Wednesday, January 11, 2012

On Change


 


I have often wondered if one can prepare themselves for devastation. Devastation that you know will sooner or later happen inside of you, turning everything you know, everything you believe into crumbles.

It is when you see the tide coming in when you realize the storm is going to hit soon and the only one standing there to welcome it will be you.

So you do what any one does who has been devastated a few times. You start to pretend that everything is ok, you build a little hut, dance around the beach, sip some coconut water. And wait.

You wait - wondering, evaluating, and slowly losing each bit and piece you once knew about yourself, each memory you built into nothingness. 

You know that devastation is the process to transformation, you know once the storm is over and everything is washed clean, there will be sunshine, there will be hope and there will emerge someone entirely different inside of you. You know it because you have seen many a storms and tides. 

But every once in a while in the wait, when the sand slips in between your fingers and there is just nothing you can do about it. The helplessness of not having control, the sinking of your feet into the sand, all of those things… you wish if you could get into a shell and turtle your way smoothly through the storm, just this one time.

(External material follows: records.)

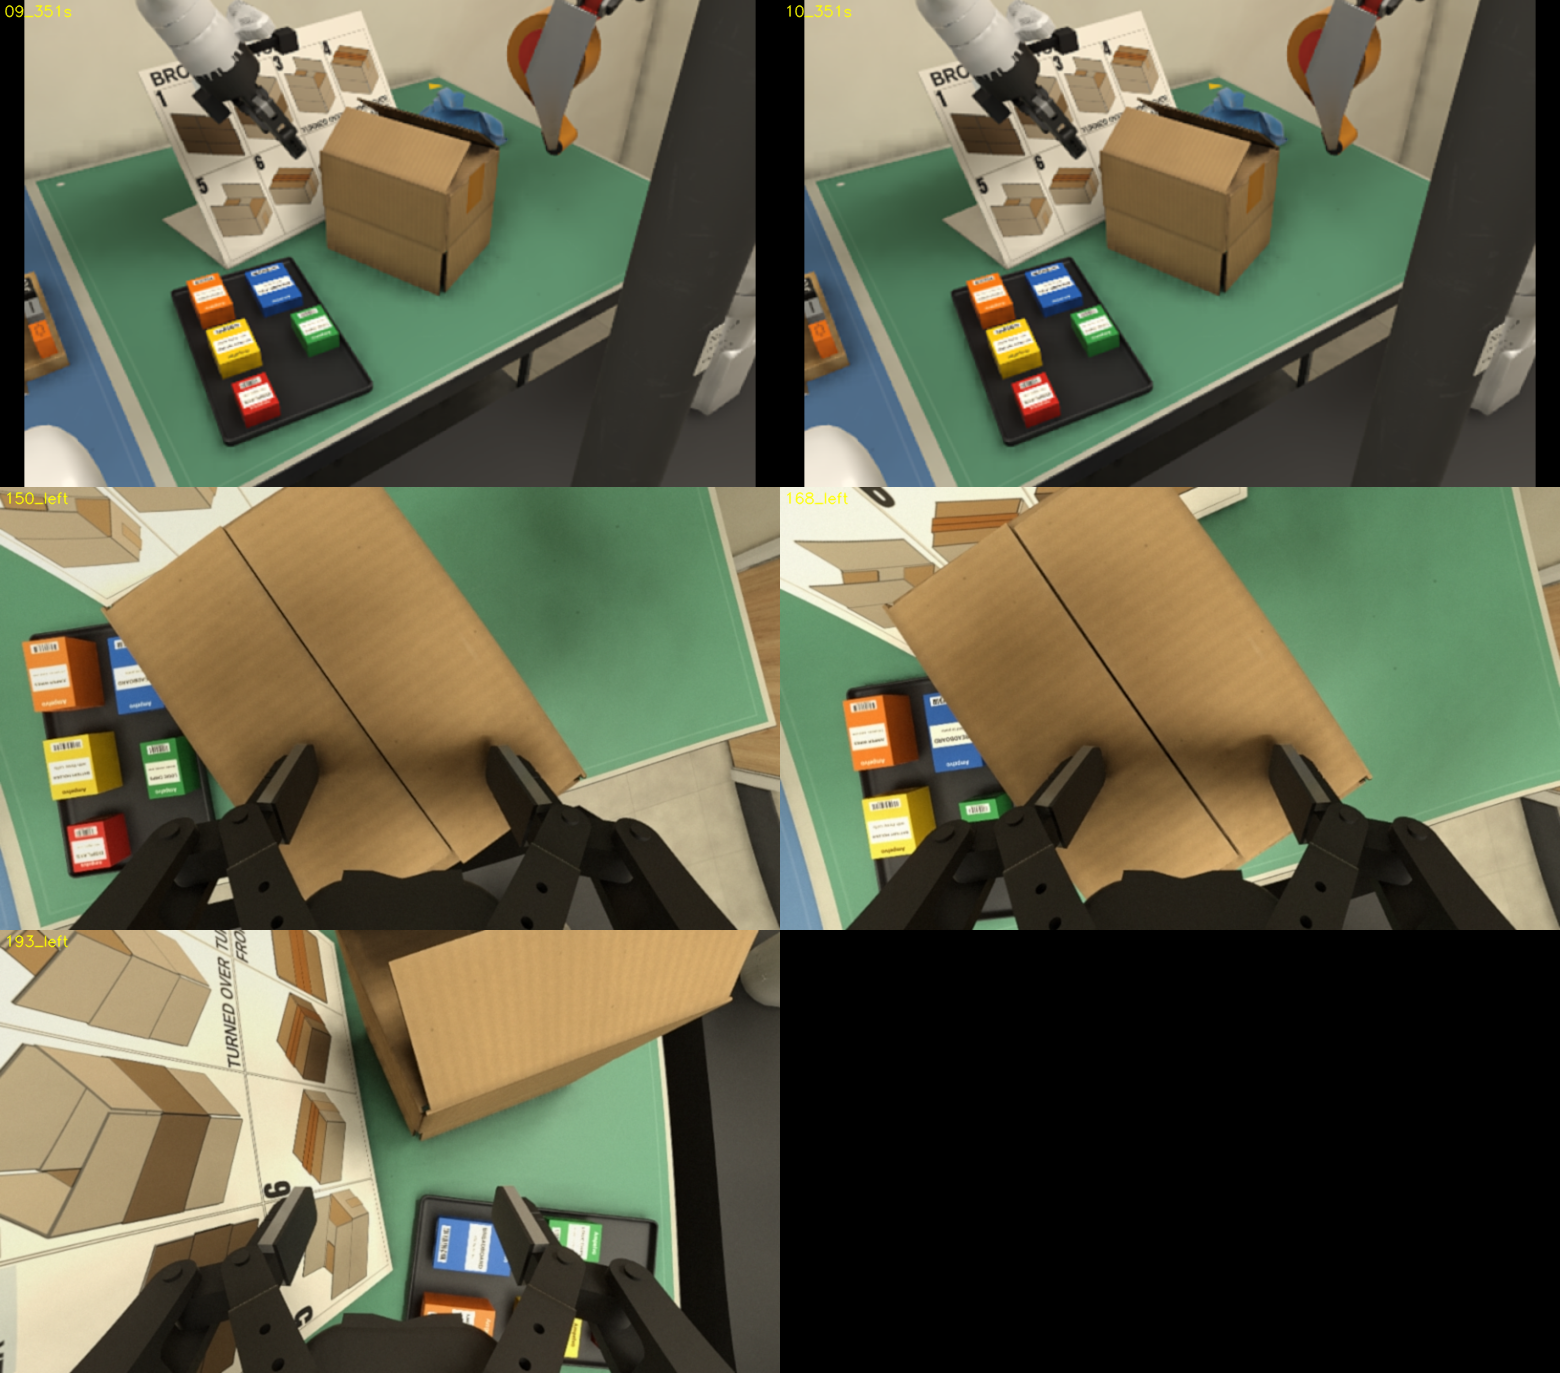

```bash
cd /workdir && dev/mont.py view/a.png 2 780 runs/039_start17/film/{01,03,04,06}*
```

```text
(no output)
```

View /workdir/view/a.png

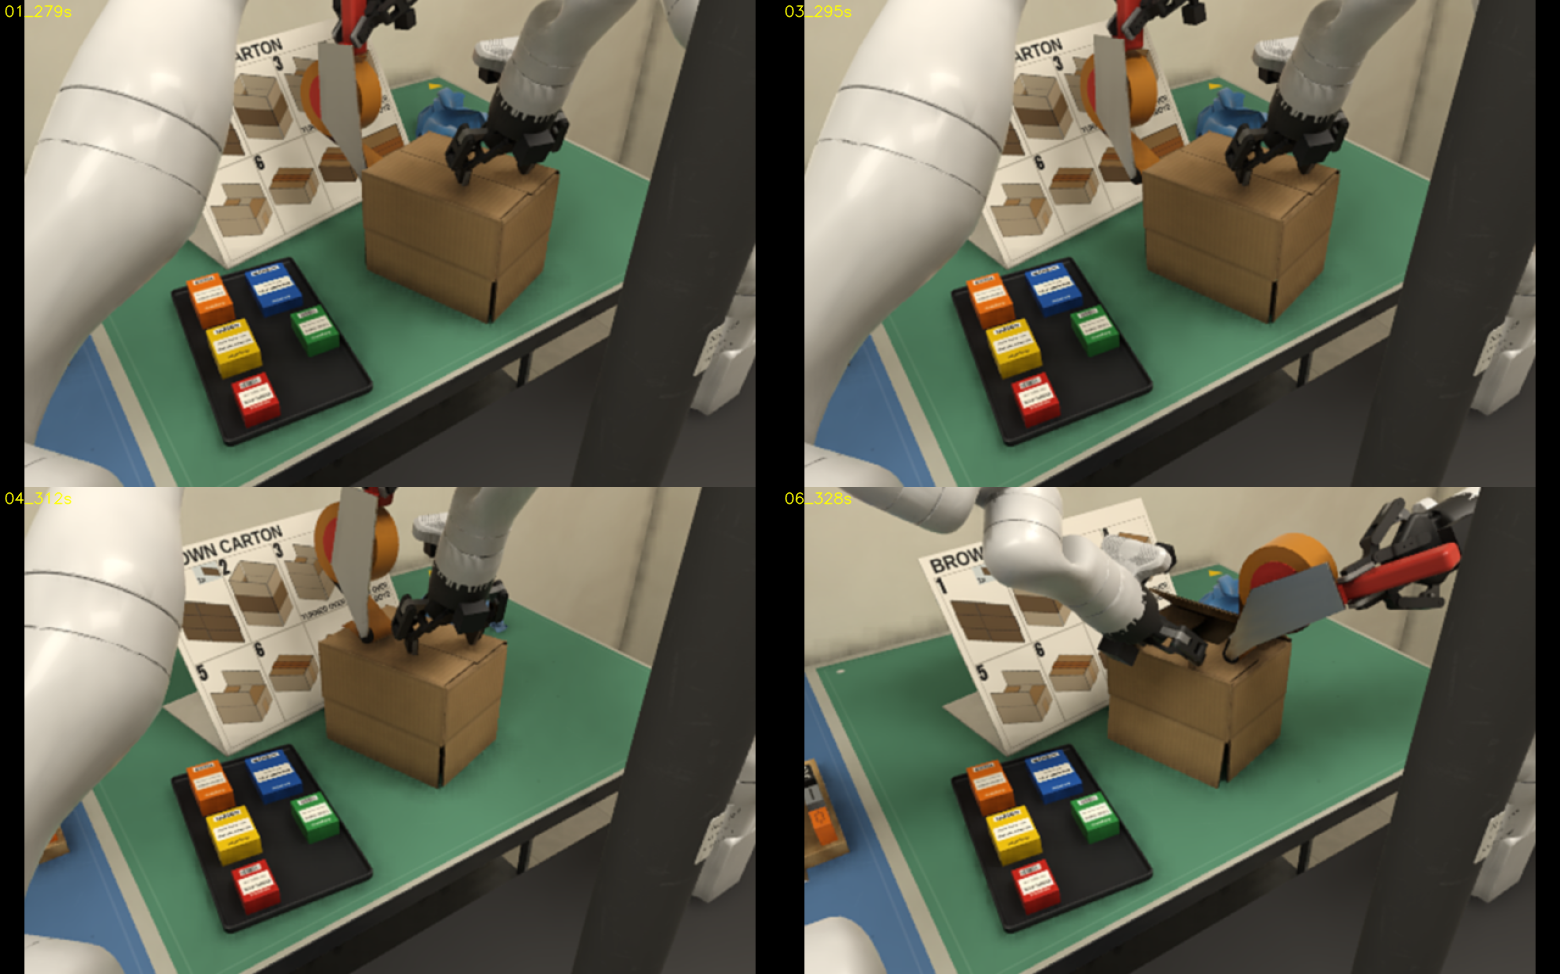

And while the rain starts to fall slowly and no shell magically appears around you, you close your eyes and hope that that emerging person inside of you will somehow have the answer of how to prepare for devastation.

Sunday, January 8, 2012

I Have Learned

Answers are everywhere, its about opening your eyes to actually see them.
I found this online and it made so much sense, it made so many things clear.
Read on...

I have learned (author unknown)

I’ve learned that you cannot make someone love you. All you can do is be someone who can be loved. The rest is up to them;
I’ve learned that no matter how much I care, some people just don’t care back;
I’ve learned that it takes years to build up trust, and only seconds to destroy it.
I’ve learned that it’s not what you have in your life but who you have in your life that counts;
I’ve learned that you can get by on charm, for about fifteen minutes. After that, you’d better know something;
I’ve learned that you shouldn’t compare yourself to the best others can do.
I’ve learned that you can do something in an instant that will give you heartache for life.
I’ve learned that it’s taking me a long time to become the person that I want to be.
I’ve learned that you should always leave loved ones with loving words. It may b the last time you see them.
I’ve learned that you can keep going long after you can’t.
I’ve learned that we are responsible for all we do, no matter how we feel.
I’ve learned that either you control your attitude or it controls you.
I’ve learned that no matter how hot and steamy a relationship is at first, the passion fades and there had better be something else to take it’s place.
I’ve learned that heroes are the people who do what has to be done when it needs to be done, regardless of the consequences.
I’ve learned that money is a lousy way of keeping score.
I’ve learned that my best friend and I can do anything or nothing and have the best time.
I’ve learned that sometimes the people you expect to kick you when you’re downhill are the ones to help you get back up.
I’ve learned that sometimes when I’m angry I have the right to be angry, but that doesn’t give me the right to be cruel.
I’ve learned that true friendship continues to grow, even over the longest distance. Same goes for true love.
I’ve learned that just because someone doesn’t love you the way you want them to doesn’t mean that they don’t love you with all they have.
I’ve learned that maturity had more to do with what types of experiences you’ve had and what you’ve learned from them and less to do with how many birthdays you’ve celebrated.
I’ve learned that your family won’t always be there for you. It may seem funny, but people you aren’t related to can take care of you and love you and teach you to trust people again. Families aren’t biological.
I’ve learned that no matter how good a friend is, they’re going to hurt you every once in a while and you must forgive them for that.
I’ve learned that it isn’t always enough to be forgiven by others. Sometimes you have to forgive yourself.
I’ve learned that no matter how bad your heart is broken, the world doesn’t stop for your grief.
I’ve learned that our background and circumstances may have influenced who we are, but we are responsible for who we become.
I’ve learned that just because two people argue, it doesn’t mean they don’t love each other. And just because they don’t argue, it doesn’t mean they do.
I’ve learned that we don’t have to change friends if we understand that friends change.
I’ve learned that you shouldn’t be so eager to find out a secret. It could change your life forever.
I’ve learned that two people can look at the exact same thing and see something totally different.
I’ve learned that no matter how you try to protect your children, they will eventually get hurt and you will get hurt in the process.
I’ve learned that your life can be changed in a matter of hours by people who don’t even know you.
I’ve learned that even when you think you have no more to give, when a friend cries out to you, you will find the strength to help.
I’ve learned that credentials on the wall do not make you a decent human being.
I’ve learned that the people you care about the most in life are taken from you too soon.
I’ve learned that it’s hard to determine where to draw the line between being nice and not hurting people’s feelings and standing up for what you believe.